Dan Treadway has only been to South By Southwest once, and that was two years ago, when he was a senior studying political communications and was writing for both The Daily Texan and the Texas Travesty. But his limited experience at the festival hasn’t stopped him from keeping more than 3,600 Twitter followers in the loop with his parody account, @SXSWPartyzzzzz, on the many fantastic parties that aren’t actually occurring at next week’s festival.
The account, which mocks popular accounts like @sxswparty, provides just barely plausible updates on nonexistent events.
“An unkempt Steve Buscemi will be shirtless while pickling onions on the roof of 21st Street Co-op! RSVP by being spiritual, not religious,” read a March 1 tweet from the account.
On Feb. 26, a tweet from the account advised followers to “RT to RSVP for Animal Collective’s piccolo and whisper-only concert being held in a man-made desert of Cool Ranch Dorito dust on 14th St.”
Treadway, who currently works as an associate blog editor for The Huffington Post, seems to have hit on the humor in the festival’s cooler-than-thou attitude.

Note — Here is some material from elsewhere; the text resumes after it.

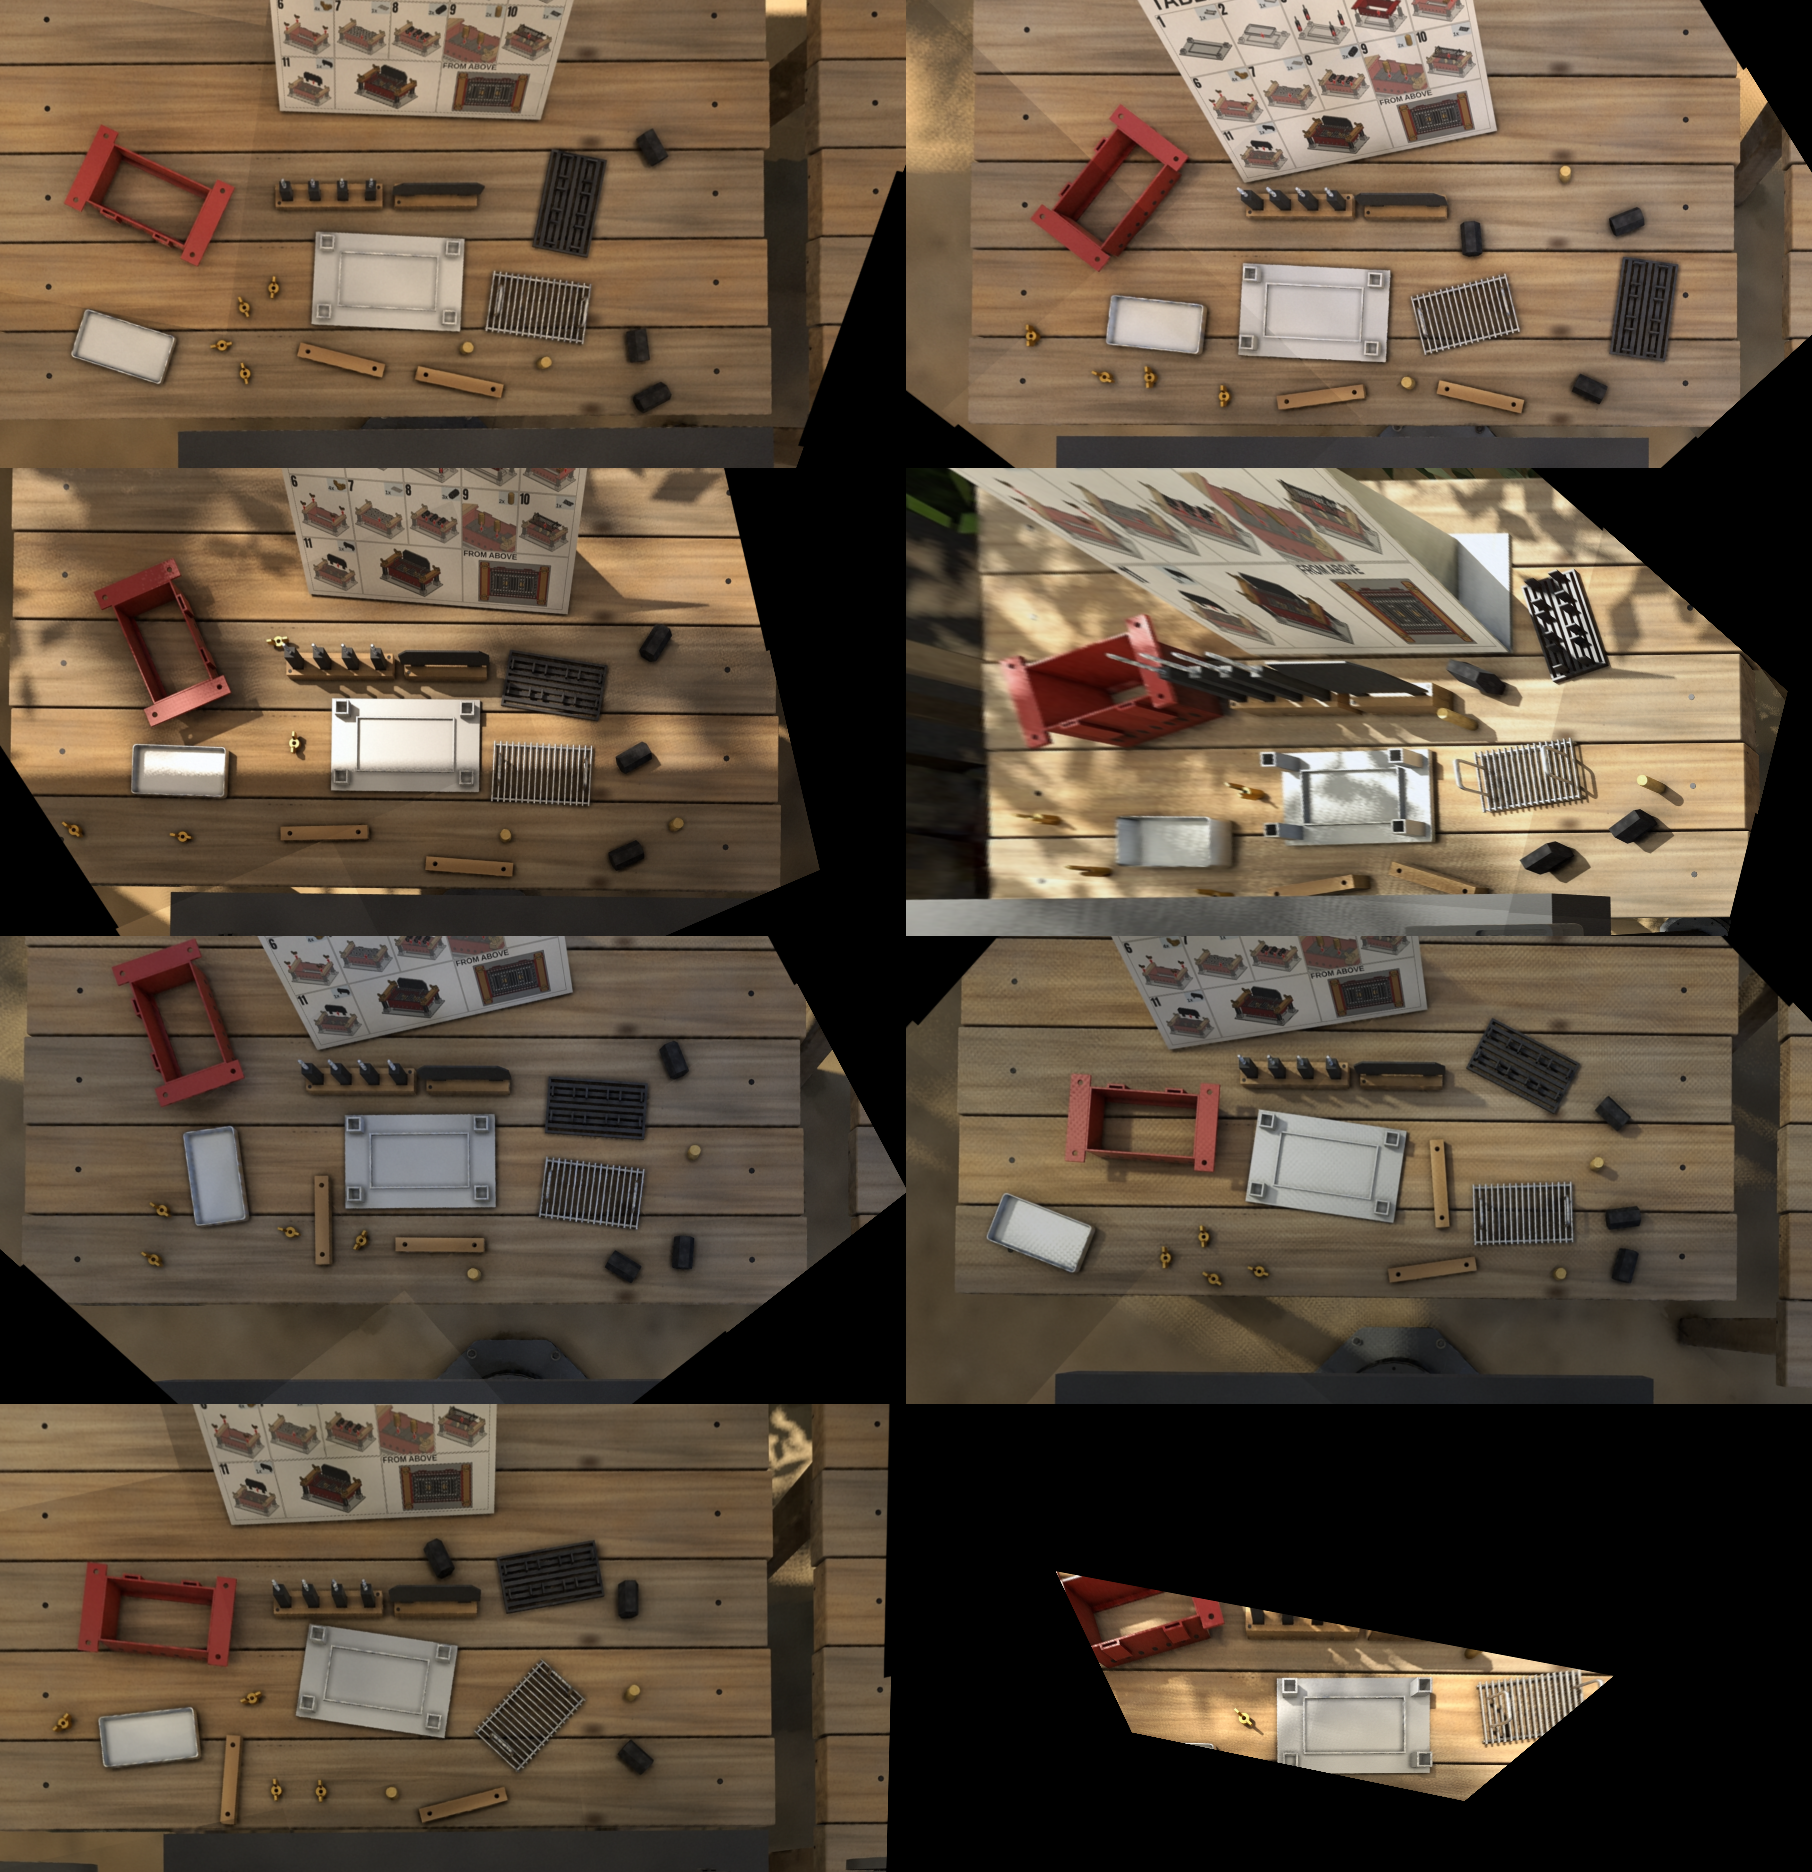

“I think it’s impossible not to find it a little ridiculous,” Treadway said of SXSW.
The @SXSWPartyzzzzz account, a little ridiculous itself, has advertised everything from a “makeshift artisan pinata store on Cesar Chavez” run by Microsoft and Etsy to a crowd-sourced documentary on zebra mussels promoted by “Jessica Chastain and hologram Lou Bega.”
Treadway manages the account with fellow UT alumnus Ross Luippold, a former contributor to the Texas Travesty as well as a current associate comedy editor at The Huffington Post. Neither Treadway nor Luippold has publicly claimed the Twitter account, lending an air of mystery to the writers behind the ludicrous updates and Microsoft Paint-quality icon photo.
Although Luippold previously managed a parody Twitter account where he posed as President William Powers Jr. (which, according to The Chronicle of Higher Education, was shut down by Twitter at the University’s request), Treadway is a novice as far as parody Twitter accounts go. His inexperience hasn’t harmed the popularity of the account, which has gained more than 3,600 followers since it was started three weeks ago.
“I honestly never expected anyone to really read it,” Treadway said.
As for the sudden popularity of the account, Treadway chalked it up to a series of retweets by Twitter users with more than 20,000 followers, as well as the conflicting feelings people have about SXSW.
“I don’t know if it’s even a matter of being super funny and fresh. I think the tweets can get repetitive,” Treadway said. “But I think it’s a matter of filling a niche. I think that people love SXSW, but dislike that they like it.”
Treadway attended the festival in 2011 and experienced the full range of SXSW emotions.
“I remember the first day, I was exuberant. It was this whole world full of possibilities,” Treadway said. “And then by Day 5 it becomes this zombie march of sorts. To some extent it becomes this corporate pissing contest for everyone’s benefit, because there’s all these free drinks and free everything.”
But Treadway cuts the festival some slack.
“Just the fact that there’s this place where people can have connections and have ideas and meet up is a very cool thing,” Treadway said.
He did not specify if it would be a cooler thing if Adele really were “launching breakfast tacos from a cannon on the steps of the Capitol,” as a tweet from the account on Feb. 27 suggested.
As for whether he’ll continue the account once SXSW ends, Treadway said it depends on whether he’s exhausted every possible situation and celebrity.
“I’m still striving for the golden moment when a large number of people take a fake event I tweet about seriously,” Treadway said.